= NBA referee travel expense scandal =

1994 sports controversy

An Internal Revenue Service investigation nicknamed Operation Slam Dunk began in 1994 surrounding untaxed income of at least 43 National Basketball Association referees regarding downgraded first-class or full-fare coach plane tickets that were paid for by the NBA with the cost difference being pocketed by the referees without reporting that income on their tax
returns.

==Background==
In 1994, the National Basketball Association employed 54 referees. Each made between $72,000 and $177,000 a year, working about 70 to 75 games a year. The travel expenses for referees were to be reimbursed by the NBA once a travel report was submitted. The NBA paid for a first class airline ticket for flights lasting longer than two hours and a full fare coach seat on flights shorter than two hours. In turn, the referees were permitted to downgrade their first class tickets and pocket the cost difference. This was considered a fringe benefit of the position and a way to supplement their income. The NBA did not withhold taxes on this income or report it to the IRS and the referees did not declare this income on their tax returns considering it a fringe benefit provided by their employer.

In 1989, the IRS introduced new regulations that required an arrangement like the fringe benefits supported by the NBA to be reported as income. However, during the introduction of these new regulations, the NBA and the referees association were locked in a bargaining period over a new contract. During the negotiations the NBA changed the rules frequently which resulted in an unclear process on how to report the income causing many referees to continue the fringe benefits as they had in the past.

==Investigation==
In 1993 the IRS received a tip that the referees were not declaring the airline ticket money as income resulting in the IRS launching "Operation Slam Dunk." On September 12, 1994, the IRS announced its investigation and notified more than 50 referees that they were part of a criminal tax investigation. The estimates of cash received ranged from $8,000 to $100,000.

Over the next four years, the cases grew and dragged on resulting in 25 referees being turned over to the IRS civil division to be audited. Although the amount of lost tax revenue did not reach the IRS guidelines for criminal prosecution, the United States Department of Justice still decided to indict 12 referees.

==Aftermath==
11 of the 12 indicted referees in 1998 pleaded guilty with only Steve Javie taking the case to trial and successfully being acquitted. More referees would become involved with a total of 43 choosing to plea bargain. The only additional referee to take his case to trial would be Ken Mauer, later found guilty. All of the referees involved were forced to resign from the NBA but were subsequently rehired after their guilty pleas.

===Notable consequences===

Jesse Ray Kersey pled guilty in 1997 and was sentenced to three years probation, ordered to pay a $20,000 fine, and file accurate amended tax returns and pay all taxes, interest, and penalties owed.

George T. Tolliver pleaded guilty to one count of filing a false tax return and was confined to six months of home detention, placed on probation for two years, ordered to completed 100 hours of community service and pay a $10,000 fine.

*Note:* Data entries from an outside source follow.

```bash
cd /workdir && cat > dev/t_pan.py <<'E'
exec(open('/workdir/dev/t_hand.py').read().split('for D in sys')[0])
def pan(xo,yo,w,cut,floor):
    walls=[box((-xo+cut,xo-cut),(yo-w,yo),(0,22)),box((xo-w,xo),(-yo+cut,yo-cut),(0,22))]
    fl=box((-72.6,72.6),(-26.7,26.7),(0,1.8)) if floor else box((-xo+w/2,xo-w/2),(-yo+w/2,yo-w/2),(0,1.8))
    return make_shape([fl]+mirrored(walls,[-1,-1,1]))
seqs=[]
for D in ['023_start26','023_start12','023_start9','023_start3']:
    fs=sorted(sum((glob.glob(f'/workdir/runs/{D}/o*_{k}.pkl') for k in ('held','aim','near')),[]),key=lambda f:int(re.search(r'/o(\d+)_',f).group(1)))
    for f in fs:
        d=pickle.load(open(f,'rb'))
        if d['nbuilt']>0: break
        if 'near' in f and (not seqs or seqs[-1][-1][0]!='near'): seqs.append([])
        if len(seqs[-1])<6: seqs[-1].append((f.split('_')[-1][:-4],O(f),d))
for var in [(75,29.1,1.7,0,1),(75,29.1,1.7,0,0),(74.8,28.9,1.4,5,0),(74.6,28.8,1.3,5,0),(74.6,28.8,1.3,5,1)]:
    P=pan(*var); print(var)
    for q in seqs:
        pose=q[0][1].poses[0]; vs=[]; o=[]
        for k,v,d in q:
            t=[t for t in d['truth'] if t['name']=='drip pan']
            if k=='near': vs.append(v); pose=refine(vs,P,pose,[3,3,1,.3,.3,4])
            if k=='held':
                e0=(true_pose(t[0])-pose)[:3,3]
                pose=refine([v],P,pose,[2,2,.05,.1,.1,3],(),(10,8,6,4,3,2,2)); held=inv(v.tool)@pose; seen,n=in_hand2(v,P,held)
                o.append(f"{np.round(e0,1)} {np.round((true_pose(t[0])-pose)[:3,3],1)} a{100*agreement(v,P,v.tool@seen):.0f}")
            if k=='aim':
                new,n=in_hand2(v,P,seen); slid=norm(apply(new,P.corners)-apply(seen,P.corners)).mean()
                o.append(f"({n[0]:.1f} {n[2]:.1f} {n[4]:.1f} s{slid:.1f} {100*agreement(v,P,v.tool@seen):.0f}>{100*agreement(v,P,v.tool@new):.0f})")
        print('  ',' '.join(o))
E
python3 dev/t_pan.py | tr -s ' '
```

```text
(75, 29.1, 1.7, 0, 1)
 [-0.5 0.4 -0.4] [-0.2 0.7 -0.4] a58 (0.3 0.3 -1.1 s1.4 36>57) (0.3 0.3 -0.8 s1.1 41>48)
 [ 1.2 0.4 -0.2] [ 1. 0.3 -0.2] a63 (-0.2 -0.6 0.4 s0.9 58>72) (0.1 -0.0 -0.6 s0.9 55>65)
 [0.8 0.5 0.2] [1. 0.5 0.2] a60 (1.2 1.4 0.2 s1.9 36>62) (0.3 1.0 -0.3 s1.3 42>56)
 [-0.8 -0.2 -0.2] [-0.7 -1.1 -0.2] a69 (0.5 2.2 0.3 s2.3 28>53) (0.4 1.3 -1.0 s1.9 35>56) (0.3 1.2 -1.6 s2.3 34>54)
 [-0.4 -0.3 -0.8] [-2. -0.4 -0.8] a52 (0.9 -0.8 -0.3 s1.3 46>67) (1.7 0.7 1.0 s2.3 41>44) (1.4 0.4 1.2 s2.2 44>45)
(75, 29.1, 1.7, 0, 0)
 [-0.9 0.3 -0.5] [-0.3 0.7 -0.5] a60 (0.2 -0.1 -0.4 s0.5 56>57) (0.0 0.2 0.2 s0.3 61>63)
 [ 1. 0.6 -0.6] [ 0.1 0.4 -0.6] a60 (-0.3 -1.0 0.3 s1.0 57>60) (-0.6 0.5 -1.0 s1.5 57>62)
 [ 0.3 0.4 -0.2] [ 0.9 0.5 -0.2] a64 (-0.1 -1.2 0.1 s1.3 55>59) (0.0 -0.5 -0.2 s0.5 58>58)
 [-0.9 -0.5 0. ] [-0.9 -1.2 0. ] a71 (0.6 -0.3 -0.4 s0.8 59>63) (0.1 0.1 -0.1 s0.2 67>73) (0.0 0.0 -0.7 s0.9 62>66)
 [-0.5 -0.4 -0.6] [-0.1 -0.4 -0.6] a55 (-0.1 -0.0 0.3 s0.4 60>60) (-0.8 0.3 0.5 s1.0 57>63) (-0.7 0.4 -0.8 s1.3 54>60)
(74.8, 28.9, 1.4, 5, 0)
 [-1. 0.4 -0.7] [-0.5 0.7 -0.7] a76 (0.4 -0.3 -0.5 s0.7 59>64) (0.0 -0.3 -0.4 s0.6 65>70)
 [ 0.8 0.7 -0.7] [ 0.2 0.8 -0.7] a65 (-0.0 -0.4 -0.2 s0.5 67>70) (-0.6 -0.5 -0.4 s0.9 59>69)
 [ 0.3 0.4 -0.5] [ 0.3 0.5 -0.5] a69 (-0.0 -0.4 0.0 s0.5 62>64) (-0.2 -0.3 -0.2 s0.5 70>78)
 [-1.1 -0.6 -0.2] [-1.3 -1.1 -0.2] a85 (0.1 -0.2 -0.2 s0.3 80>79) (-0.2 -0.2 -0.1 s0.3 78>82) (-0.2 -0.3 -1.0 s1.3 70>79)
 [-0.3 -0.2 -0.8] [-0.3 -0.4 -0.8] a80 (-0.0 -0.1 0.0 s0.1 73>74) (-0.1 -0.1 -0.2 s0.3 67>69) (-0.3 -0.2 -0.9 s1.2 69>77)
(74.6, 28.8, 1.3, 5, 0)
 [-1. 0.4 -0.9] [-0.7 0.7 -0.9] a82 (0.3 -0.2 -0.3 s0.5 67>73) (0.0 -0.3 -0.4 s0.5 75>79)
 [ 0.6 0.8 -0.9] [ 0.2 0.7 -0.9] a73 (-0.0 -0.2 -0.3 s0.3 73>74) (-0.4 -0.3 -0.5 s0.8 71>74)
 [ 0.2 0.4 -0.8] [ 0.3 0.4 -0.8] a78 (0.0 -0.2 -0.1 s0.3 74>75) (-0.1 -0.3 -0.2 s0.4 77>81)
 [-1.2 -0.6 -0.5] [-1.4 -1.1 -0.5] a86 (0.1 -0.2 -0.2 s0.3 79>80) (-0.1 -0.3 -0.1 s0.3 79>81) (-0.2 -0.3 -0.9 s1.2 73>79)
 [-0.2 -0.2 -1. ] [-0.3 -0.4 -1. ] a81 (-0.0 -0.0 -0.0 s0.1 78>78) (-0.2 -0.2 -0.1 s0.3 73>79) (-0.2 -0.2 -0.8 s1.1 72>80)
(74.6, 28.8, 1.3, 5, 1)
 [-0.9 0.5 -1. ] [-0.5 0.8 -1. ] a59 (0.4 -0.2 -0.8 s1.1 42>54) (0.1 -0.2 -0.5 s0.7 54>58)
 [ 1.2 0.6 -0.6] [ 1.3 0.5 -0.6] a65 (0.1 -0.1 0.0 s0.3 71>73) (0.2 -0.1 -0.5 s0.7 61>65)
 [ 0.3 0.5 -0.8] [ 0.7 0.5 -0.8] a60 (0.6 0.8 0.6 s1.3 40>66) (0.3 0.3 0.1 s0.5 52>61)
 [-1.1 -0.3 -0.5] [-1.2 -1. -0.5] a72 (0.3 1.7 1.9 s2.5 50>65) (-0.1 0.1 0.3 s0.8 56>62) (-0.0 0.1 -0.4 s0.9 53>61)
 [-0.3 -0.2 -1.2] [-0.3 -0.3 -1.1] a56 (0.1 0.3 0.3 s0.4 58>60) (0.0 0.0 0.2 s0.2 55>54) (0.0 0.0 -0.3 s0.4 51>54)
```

Steve Javie was the only one to take his case to trial out of the original 12 indicted referees and was subsequently acquitted more than four years after the investigation began. Javie argued that he didn't owe taxes on more than $84,000 in income over three years because the money was value-earned from frequent flyer miles, which are non-taxable. The IRS case was cross-examined and put under much scrutiny when asked why only some of the referees involved were indicted and questioning inconsistencies in arithmetic submitted as evidence by the IRS.

Ken Mauer was the only referee to be found guilty when he refused to accept a plea bargain. Mauer was convicted of a felony, three counts of tax evasion and one count of obstruction of justice. He was confined to house arrest for five months, three years of supervised release, and 800 hours of community service. After the sentence Mauer remarked,
"I'm not saying a mistake wasn't made. I'm not saying I've never made a mistake. But I never intended to commit a criminal act. I stood up for what I believe in. That is the only way I know how to live my life."
After the punishment was served, Mauer was reinstated as an NBA referee.